Abuse is closer than people think. Around the world, we are seeing a human tragedy of millions of young lives destroyed by physical and online sexual abuse, often deeply interconnected.
— Paul Stanfield, CEO of Childlight
For far too long, technology companies have prioritized profit over safety. The increasing number of abuses against children is a direct result of this.
— Rhiannon-Faye McDonald, survivor and online safety advocate
The Hearth Conversation Another angle on the story
Inventor

Why does the research focus specifically on India, Nepal, and Sri Lanka when the crisis clearly extends across the entire region?

Model

Those three countries had representative survey data available—the kind of systematic sampling that lets you say something reliable about the whole population. The rest of South Asia is largely unmapped. That gap itself is part of the story. We're probably undercounting.

Inventor

The 1,325 percent increase in online material in a single year—is that because abuse is actually increasing, or because detection is improving?

Model

Both, almost certainly. But the speed of that growth is driven by technology itself. Deepfakes and AI-generated images lower the barrier to creation. You don't need a victim to produce the material anymore. That's a new dimension of the problem.

Inventor

The Maldives has the highest rate per capita, but India has the largest absolute numbers. What does that tell us?

Model

It tells us that raw numbers and rates are different stories. The Maldives figure is shocking because it's concentrated in a small population. India's numbers are shocking because there are so many children there.
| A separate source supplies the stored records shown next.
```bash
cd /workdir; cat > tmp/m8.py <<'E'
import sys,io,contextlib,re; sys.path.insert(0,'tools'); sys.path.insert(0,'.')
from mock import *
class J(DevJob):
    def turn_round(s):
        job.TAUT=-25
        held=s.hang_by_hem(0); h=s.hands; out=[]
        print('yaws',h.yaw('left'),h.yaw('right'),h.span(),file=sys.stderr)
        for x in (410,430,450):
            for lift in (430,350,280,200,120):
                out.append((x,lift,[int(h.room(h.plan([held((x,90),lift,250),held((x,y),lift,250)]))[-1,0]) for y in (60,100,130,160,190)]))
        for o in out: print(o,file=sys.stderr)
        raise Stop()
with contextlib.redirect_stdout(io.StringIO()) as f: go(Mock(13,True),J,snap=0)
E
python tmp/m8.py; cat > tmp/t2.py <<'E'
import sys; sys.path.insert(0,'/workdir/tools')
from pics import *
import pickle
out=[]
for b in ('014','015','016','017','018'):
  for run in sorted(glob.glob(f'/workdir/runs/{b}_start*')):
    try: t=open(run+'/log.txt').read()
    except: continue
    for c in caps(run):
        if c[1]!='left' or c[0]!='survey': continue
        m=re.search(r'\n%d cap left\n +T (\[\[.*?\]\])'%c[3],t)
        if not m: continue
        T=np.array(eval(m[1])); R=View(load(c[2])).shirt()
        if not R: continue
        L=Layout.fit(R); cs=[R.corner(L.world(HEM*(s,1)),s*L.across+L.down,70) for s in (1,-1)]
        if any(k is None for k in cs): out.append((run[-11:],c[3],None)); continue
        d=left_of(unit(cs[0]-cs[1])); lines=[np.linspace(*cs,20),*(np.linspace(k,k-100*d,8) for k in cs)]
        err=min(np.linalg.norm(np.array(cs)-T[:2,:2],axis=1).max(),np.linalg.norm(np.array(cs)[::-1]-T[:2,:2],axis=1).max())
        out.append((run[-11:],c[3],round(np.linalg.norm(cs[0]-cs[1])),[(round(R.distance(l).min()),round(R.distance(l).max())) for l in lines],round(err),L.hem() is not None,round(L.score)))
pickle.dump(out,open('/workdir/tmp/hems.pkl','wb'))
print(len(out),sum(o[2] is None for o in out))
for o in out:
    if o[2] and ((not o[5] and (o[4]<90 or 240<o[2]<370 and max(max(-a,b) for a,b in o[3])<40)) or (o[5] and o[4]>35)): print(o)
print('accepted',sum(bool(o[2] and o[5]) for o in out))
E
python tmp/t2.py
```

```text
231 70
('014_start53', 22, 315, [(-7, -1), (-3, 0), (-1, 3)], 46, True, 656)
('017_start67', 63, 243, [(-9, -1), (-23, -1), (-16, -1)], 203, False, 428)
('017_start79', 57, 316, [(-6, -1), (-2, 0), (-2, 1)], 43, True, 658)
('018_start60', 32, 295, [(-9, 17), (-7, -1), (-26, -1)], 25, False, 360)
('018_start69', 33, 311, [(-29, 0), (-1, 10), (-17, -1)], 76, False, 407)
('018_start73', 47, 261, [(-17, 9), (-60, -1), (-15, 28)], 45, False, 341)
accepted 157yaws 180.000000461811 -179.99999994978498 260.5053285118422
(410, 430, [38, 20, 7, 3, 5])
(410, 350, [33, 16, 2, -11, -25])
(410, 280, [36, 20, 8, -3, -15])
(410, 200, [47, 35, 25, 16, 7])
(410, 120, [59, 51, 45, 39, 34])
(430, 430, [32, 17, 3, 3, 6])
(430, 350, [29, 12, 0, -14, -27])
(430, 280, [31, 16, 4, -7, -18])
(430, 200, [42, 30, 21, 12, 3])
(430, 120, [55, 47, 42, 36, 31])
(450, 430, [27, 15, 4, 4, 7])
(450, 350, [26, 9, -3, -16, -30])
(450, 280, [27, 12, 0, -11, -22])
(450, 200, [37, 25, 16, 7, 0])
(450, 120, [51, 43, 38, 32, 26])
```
Both demand attention, but for different reasons.

Inventor

Why do you think survivors like Sanika and Rhiannon-Faye are speaking publicly now?

Model

Because silence has failed them. The shame they describe—that's the mechanism that keeps abuse hidden. Speaking breaks that mechanism. They're also pointing at the systems that failed them: law enforcement that blames victims, technology companies that ignore the problem, communities that shame rather than support.

Inventor

What would actually change things?

Model

The experts are clear: governments need to fund and enforce protections. Technology companies need to stop treating safety as optional. Schools need to teach children what abuse looks like and that it's not their fault. And survivors need to be believed and supported, not blamed. None of that is happening at scale yet.